El pasado
martes recibí un correo electrónico. Estaba cargado de inspiración.
Hace unos
días, leyendo la Biblia tuve una percepción clara de qué es orar. Fue en
Ezequiel 43: 5 "Y me alzó el Espíritu, y me llevo al atrio interior; y
he aquí que la gloría del Señor llenó la casa". A partir de ese momento,
siempre me situo para orar como hace mi perrito “Nano”, cuando llego a
casa. El me espera alegre, y yo lo levanto para darle un abrazo. O como
los niños pequeños que miran de esa manera que inevitablemente los
alzas. En fin que esas palabras han sido un regalo porque me han
enseñado que no hay que hacer nada !como siempre! sólo saberte amable y
alegre, sabiendo lo estupendo que te espera.
Se nota
que mi amiga ha tenido la experiencia.

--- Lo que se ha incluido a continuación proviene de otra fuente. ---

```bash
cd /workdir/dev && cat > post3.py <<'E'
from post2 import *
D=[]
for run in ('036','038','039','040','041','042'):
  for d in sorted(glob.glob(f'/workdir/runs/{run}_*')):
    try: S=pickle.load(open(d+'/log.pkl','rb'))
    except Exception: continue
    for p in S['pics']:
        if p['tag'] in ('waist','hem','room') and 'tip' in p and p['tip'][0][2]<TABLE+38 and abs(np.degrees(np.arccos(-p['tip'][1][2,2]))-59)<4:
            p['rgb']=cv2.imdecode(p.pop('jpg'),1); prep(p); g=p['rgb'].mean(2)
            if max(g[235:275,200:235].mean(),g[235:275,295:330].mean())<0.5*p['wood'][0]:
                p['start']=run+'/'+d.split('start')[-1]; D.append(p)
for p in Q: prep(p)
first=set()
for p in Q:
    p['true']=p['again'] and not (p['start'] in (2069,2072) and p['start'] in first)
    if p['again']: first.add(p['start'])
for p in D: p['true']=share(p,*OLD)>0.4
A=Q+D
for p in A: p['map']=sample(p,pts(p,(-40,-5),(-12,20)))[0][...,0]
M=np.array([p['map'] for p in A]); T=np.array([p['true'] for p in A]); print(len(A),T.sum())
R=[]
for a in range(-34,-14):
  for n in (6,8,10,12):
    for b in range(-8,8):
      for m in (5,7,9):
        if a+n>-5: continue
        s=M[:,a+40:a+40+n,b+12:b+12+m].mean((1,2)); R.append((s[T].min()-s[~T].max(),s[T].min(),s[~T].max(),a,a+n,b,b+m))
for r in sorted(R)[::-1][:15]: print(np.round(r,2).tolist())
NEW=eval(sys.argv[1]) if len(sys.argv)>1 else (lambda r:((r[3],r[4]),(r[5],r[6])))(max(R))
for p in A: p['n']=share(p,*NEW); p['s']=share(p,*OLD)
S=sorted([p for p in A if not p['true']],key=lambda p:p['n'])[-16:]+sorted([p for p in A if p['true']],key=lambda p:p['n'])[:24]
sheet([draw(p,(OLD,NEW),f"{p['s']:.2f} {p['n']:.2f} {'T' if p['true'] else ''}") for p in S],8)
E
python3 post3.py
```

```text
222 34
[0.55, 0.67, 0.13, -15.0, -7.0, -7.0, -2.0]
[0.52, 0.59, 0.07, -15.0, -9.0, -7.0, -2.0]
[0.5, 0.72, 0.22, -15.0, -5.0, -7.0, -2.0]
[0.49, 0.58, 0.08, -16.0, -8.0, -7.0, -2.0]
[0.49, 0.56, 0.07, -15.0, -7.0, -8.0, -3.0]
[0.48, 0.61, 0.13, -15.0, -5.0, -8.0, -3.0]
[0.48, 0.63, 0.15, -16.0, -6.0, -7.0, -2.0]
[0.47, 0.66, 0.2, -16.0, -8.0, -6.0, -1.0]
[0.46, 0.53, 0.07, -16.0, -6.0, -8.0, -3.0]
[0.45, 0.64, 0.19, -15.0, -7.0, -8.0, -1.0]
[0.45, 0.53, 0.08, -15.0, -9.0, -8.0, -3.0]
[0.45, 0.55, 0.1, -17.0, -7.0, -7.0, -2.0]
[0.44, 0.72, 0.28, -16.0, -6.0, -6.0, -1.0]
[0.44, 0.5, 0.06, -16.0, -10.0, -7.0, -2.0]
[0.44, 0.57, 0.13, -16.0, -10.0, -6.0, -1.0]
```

Ha sido alzada por el Espíritu y
llevada a lo más íntimo, “el atrio interior”.
Yo
conozco a Nano, su perrito, al que a veces, en mi interior, prendado de
su confiada inocencia, llamo “San Nano”.
Para mí,
su característica más especial, es que se sabe -sin una duda- digno de ser querido. En
consecuencia sólo espera abrazos y regalos. De esa forma es imposible
que pase desapercibido y sin experimentar más que caricias y piropos. Él
siempre está receptivo al cariño.
Mi amiga
acierta al comparar la experiencia de oración con la actitud de su
mascota o con la de un bebe que sonríe amplia e inocentemente desde la
cuna, invitando a la levantada y al abrazo.
En la
oración, la iniciativa es de Dios. Él nos ama desde la eternidad.
No hay
que merecer el amor, porque ya no lo sería. Es gratuito.
Pero lo
que arranca esas experiencias inolvidables –casi instantáneas, a veces-
cuya huella dura días y días, y que colma de Dios nuestra existencia, es
la actitud alegre y segura de sabernos queridos, amables –de tanto ser
mirados con arrobo por el que nos trajo a esta Casa, nuestro
Padre-Madre.
Eso, y
nada más, porque todo lo importante es mucho más… sencillo.